The court held that the prosecution did not establish probable cause to believe that the defendant operated a vehicle upon a place open to the general public or generally accessible to motor vehicles when he drove his car from his garage to a point in his private driveway in line with his house.Thus, it affirmed the circuit court’s order dismissing the charge of operating while intoxicated. A neighbor called police because defendant was in his car listening to loud music. On a third noise dispatch, an officer found the “door to the detached garage opened and defendant’s vehicle backed out for ‘about 25 feet’ before stopping.

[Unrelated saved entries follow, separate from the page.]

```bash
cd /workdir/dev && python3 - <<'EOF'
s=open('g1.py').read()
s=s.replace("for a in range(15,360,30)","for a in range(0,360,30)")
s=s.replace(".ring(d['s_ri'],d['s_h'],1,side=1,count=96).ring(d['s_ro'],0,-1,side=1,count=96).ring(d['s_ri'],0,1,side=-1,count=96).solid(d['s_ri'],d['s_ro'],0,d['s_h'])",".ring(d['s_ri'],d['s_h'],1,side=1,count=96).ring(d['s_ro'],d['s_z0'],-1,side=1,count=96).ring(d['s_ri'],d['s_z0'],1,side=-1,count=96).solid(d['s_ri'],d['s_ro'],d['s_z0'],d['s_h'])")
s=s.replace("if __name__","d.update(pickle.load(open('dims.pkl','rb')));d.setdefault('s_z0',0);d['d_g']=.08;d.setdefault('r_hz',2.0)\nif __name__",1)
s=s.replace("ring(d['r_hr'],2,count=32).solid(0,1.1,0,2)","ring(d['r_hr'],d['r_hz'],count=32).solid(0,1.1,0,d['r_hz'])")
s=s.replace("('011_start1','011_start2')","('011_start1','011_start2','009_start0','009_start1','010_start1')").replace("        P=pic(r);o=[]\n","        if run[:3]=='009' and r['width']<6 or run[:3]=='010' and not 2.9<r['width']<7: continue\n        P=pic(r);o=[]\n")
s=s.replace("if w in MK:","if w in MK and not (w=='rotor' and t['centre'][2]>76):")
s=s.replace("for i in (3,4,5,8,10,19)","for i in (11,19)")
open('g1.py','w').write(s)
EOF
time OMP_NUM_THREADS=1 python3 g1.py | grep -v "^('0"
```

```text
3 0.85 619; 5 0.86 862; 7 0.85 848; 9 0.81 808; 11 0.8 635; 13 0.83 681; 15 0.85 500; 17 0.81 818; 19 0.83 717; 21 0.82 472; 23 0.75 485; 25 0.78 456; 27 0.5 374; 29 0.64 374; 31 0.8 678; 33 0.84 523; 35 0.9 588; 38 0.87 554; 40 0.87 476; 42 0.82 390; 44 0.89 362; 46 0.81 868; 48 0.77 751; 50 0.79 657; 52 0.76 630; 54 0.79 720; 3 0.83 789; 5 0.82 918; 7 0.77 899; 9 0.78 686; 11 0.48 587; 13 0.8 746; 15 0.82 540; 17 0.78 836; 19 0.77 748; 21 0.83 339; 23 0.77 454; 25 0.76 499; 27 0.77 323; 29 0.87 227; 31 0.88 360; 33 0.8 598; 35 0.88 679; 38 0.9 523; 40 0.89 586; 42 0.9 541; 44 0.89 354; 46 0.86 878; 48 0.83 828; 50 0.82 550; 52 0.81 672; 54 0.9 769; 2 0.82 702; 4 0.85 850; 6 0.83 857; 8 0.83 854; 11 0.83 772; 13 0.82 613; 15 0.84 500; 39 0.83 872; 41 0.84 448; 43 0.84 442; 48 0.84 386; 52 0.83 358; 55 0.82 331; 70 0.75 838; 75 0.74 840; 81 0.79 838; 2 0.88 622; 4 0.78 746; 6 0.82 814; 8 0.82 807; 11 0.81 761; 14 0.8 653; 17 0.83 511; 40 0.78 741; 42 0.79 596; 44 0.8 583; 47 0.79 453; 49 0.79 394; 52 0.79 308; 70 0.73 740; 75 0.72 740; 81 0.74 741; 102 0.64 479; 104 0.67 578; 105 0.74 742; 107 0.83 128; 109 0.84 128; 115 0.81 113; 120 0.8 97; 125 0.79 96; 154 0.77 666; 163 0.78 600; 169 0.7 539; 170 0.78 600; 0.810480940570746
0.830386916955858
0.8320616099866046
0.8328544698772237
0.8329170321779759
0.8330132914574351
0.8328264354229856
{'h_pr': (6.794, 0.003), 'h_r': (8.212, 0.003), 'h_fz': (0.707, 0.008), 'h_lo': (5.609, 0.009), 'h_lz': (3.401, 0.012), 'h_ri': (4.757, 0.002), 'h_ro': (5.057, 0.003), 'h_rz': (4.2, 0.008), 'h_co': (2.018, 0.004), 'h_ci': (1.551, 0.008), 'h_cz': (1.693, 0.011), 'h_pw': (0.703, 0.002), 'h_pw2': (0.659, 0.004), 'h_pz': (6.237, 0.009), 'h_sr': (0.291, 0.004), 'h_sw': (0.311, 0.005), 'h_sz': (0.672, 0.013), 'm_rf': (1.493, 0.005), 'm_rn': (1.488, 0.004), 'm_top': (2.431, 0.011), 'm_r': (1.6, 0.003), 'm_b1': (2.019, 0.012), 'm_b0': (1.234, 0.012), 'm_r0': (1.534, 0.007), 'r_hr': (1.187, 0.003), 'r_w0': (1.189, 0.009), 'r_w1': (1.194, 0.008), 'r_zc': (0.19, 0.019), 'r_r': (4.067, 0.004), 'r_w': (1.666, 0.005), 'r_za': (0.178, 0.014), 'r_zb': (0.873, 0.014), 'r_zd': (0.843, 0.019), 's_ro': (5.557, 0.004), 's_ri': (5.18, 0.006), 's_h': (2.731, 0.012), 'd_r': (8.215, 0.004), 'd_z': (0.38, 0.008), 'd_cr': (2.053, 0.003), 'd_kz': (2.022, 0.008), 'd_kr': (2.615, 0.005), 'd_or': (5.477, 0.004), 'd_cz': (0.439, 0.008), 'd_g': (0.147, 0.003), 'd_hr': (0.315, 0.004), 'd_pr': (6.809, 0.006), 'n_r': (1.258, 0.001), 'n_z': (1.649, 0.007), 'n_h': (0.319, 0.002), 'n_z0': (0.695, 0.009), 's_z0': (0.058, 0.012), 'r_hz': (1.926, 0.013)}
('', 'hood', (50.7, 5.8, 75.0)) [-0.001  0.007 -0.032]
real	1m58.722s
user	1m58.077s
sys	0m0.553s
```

At that point” it was still in his “side or backyard.” Defendant pulled the car back into the garage, and “was arrested as he walked toward his house.”

The court noted that a common thread in the dictionary definitions of the term “generally,” is “the concept of regularity, ordinariness, or normally.” In MCL 257.625(1), “the adverb ‘generally’ modifies the adjective ‘accessible.’” It also noted that a “residential driveway is private property.” Assuming “that the bottom of one’s private driveway qualifies as a ‘place open to the general public’ or an ‘other place generally accessible to motor vehicles,’ reasonable fact finders could not differ on this record that the area of defendant’s driveway in which defendant operated his car was not. The ‘general public’ is not ‘widely’ or ‘popularly’ or ‘generally’ permitted to ‘access’ that portion of a private driveway immediately next to a private residence.” This part of a private driveway “is a place accessible to a small subset of the universe of motor vehicles: those belonging to the homeowner, or those using the driveway with permission. This particular area of defendant’s driveway is akin to a moat; it is an area which strangers are forbidden to cross but defendant could wade at will. Defendant consumed alcohol and drove but only in this private area.”

Thus, charges were not supportable. “Physical ability is not the touchstone of general accessibility.”